— Pas même pour parler de l’épidémie… et du moyen d’y mettre fin ? Je crois savoir…
— Vous croyez savoir ! Comme ça, tout d’un coup, en claquant dans vos doigts. Excusez-moi, je suis morte de fatigue. Dites toujours…
— Deux choses. La première : les Hipparions ont liquidé les Arbai en introduisant des cadavres de chauves-souris dans le translateur. Avec nous, ce fut un peu plus simple, ils se sont contentés de placer, ou de faire placer, ces cadavres dans nos vaisseaux spatiaux. L’épidémie se répandait ainsi de planète en planète.
— Des cadavres de chauves-souris ? Lees se concentra un moment, visage défait par la fatigue. Sylvan bon Damfels n’avait-il pas dit qu’en effet ces cadavres étaient chargés d’une grande valeur symbolique ?
— Il faut aller au-delà du symbole.
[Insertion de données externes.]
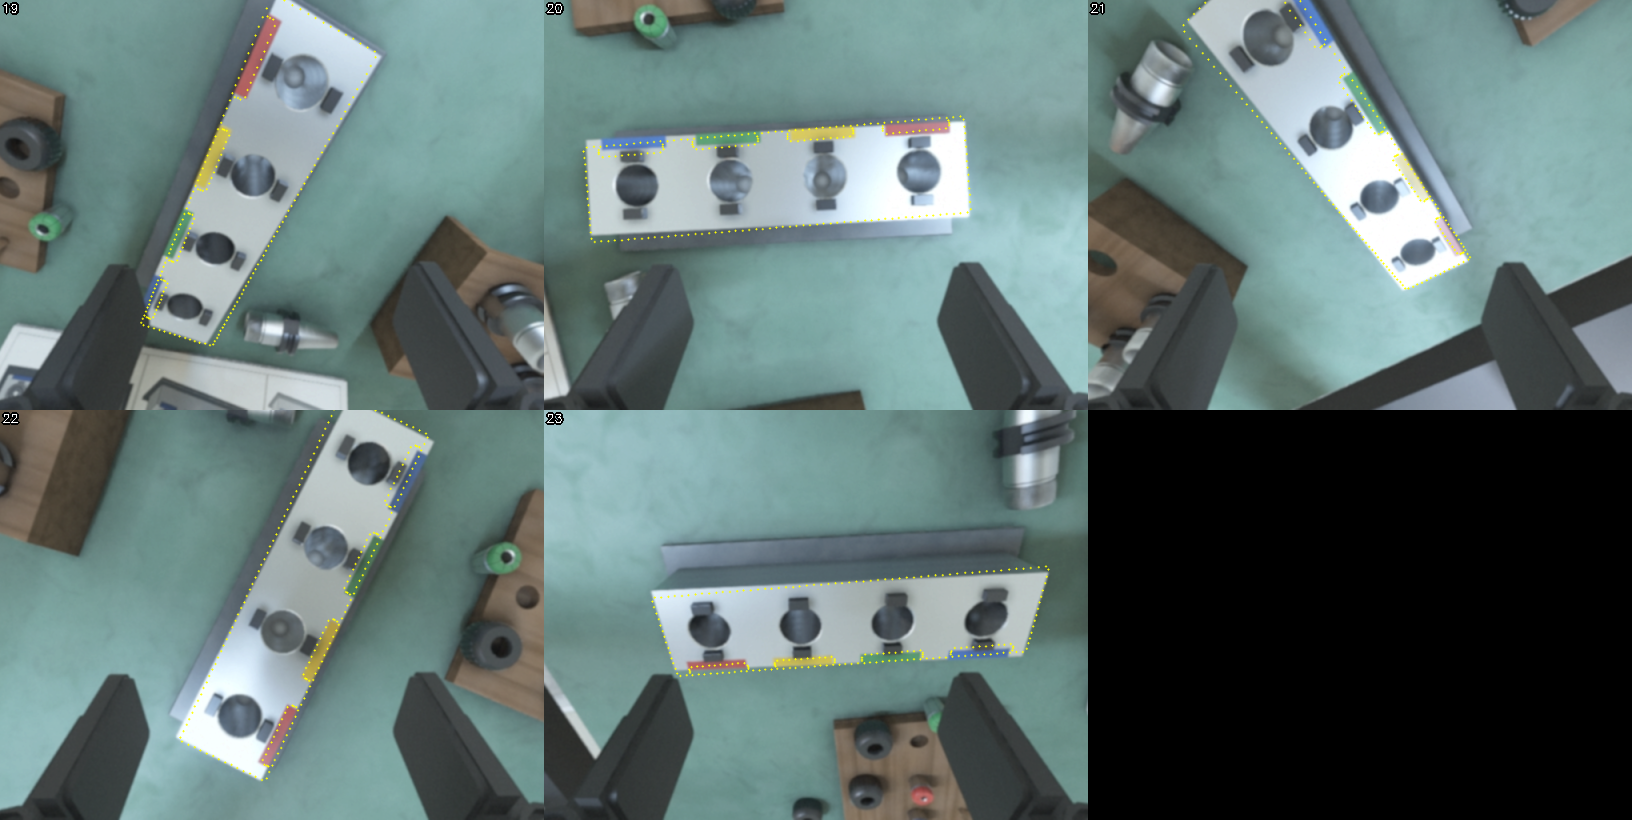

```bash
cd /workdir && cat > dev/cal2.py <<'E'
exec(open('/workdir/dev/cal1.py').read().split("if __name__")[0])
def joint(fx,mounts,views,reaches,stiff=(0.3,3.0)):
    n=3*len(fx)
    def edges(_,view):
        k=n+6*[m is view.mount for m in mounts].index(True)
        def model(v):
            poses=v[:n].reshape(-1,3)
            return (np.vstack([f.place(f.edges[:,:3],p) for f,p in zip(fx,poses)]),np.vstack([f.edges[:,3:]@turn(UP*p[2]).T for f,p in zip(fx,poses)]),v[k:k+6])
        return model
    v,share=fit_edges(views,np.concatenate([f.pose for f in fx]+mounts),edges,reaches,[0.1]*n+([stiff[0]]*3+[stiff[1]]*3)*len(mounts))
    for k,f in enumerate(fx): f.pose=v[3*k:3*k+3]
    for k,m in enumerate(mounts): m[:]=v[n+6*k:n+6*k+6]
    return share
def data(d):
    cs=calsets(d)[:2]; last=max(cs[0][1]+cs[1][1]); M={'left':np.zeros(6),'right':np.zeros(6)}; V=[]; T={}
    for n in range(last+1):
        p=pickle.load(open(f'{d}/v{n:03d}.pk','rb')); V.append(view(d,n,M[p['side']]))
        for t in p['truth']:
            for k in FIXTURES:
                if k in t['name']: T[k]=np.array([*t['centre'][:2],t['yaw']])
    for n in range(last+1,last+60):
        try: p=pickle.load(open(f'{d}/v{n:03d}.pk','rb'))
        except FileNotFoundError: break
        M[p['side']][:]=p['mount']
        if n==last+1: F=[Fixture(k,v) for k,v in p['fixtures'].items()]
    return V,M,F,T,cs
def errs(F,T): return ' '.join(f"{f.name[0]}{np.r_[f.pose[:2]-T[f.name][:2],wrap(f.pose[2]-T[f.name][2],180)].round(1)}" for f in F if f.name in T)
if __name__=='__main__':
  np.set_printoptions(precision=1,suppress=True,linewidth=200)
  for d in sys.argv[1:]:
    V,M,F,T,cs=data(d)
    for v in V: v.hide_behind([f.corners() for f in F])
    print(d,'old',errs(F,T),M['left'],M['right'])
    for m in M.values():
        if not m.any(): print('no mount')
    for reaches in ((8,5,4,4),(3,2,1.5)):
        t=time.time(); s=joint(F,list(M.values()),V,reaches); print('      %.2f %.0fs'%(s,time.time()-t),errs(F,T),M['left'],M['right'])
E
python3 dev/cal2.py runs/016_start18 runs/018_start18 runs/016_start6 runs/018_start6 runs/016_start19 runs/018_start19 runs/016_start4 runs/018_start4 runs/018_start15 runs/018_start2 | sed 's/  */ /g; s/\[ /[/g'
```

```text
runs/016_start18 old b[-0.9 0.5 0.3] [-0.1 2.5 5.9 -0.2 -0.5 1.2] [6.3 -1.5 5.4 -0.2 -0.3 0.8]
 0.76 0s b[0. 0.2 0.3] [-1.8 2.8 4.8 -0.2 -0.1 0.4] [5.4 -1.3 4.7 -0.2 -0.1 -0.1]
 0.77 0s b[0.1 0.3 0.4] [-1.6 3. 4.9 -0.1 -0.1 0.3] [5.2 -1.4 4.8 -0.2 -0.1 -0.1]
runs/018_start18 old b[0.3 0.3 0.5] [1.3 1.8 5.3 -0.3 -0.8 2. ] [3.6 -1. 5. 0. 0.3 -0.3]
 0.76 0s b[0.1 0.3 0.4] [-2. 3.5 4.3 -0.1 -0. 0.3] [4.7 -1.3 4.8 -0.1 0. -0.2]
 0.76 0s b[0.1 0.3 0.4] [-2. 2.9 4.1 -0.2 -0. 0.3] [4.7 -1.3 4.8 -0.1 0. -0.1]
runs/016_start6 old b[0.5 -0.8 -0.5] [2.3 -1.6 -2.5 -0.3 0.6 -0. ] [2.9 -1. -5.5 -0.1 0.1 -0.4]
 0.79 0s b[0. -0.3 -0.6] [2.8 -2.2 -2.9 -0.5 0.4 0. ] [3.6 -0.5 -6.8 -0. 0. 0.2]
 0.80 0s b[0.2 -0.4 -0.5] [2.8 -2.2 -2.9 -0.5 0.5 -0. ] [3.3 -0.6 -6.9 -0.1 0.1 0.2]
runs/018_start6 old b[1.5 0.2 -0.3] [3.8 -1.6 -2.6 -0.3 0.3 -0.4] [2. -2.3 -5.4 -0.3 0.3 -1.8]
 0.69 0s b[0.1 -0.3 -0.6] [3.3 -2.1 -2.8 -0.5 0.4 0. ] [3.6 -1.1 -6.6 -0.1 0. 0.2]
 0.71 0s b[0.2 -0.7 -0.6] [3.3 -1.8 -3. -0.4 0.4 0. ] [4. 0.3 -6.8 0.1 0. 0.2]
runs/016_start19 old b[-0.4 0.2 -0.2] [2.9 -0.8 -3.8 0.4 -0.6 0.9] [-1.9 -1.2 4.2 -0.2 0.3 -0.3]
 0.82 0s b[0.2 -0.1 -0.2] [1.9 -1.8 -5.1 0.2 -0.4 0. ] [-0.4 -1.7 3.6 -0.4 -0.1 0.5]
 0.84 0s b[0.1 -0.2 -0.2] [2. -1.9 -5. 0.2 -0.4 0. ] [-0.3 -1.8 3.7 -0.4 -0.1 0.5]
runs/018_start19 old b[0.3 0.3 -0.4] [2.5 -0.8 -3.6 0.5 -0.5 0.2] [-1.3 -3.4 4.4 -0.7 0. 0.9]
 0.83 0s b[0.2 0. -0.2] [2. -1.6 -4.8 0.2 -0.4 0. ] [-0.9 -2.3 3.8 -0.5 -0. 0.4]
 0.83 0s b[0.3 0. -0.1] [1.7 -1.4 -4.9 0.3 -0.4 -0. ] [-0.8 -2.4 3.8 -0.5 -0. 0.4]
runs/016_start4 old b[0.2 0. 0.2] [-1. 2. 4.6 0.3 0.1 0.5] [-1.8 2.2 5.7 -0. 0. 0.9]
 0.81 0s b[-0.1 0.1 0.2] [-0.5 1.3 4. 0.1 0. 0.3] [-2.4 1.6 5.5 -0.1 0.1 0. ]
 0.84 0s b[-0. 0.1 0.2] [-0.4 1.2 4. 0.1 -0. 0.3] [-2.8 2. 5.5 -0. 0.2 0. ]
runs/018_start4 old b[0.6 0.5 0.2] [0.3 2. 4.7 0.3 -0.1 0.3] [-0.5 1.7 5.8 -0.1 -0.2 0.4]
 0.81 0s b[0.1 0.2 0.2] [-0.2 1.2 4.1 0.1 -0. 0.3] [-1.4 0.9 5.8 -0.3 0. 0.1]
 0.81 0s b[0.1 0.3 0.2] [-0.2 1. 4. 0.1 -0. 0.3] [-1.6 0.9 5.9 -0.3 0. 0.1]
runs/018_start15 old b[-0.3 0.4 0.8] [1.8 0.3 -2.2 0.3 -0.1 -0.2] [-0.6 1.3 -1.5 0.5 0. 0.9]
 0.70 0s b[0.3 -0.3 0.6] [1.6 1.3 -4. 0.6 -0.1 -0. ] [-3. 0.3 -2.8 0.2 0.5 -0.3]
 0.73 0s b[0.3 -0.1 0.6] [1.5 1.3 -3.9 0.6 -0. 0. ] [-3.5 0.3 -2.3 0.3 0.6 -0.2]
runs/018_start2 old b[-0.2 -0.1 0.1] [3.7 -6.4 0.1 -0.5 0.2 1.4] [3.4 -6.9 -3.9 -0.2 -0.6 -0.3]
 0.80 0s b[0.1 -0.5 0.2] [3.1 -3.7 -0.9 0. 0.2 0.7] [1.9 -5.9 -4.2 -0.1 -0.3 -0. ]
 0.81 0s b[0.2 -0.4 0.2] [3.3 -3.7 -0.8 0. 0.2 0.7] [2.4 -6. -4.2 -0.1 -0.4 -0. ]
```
Il faut rechercher la réalité dont témoigne le symbole. Une réalité oubliée ou méconnue.
— Je vous écoute. Quelle est cette réalité oubliée qui se cache derrière le symbole chauve-souris ?
— J’ai vu de mes yeux vu les Hipparions recueillir un à un ces cadavres. Je vous assure qu’ils ne faisaient pas collection de symboles. Pour les Hipparions, les chauves-souris sont depuis l’aube des temps l’équivalent de notre vermine, la sale petite bestiole qui mord et dérange. Sylvan me l’avait dit, jeter des cadavres de chauves-souris sur son adversaire défait, c’est l’humilier davantage encore. Les Hipparions haïssent tout ce qui est étranger. Soit ils parviennent à utiliser à leur profit l’objet de cette haine, les rongeurs, les chasseurs, soit ils massacrent. En tant que créatures dignes de tous les mépris, les Arbai ont eu droit à leurs volées de chauves-souris. J’imagine facilement que quelques-uns de ces cadavres, jetés en vrac, auront disparu dans le translateur et seront partis contaminer le reste de l’univers, du moins les planètes sur lesquelles existait au moins une colonie Arbai. Les Arbai, décidément bien mal inspirés, ont confié aux Hipparions l’existence de cette épidémie. Ils ont vite compris de quoi il retournait et le translateur, dès lors, reçut régulièrement sa ration de chauves-souris mortes, d’autant qu’il n’était pas gardé. Les Arbai ont été rayés de l’univers. C’est cet événement, grandiose en un sens, que les Hipparions commémorent par leurs danses rituelles.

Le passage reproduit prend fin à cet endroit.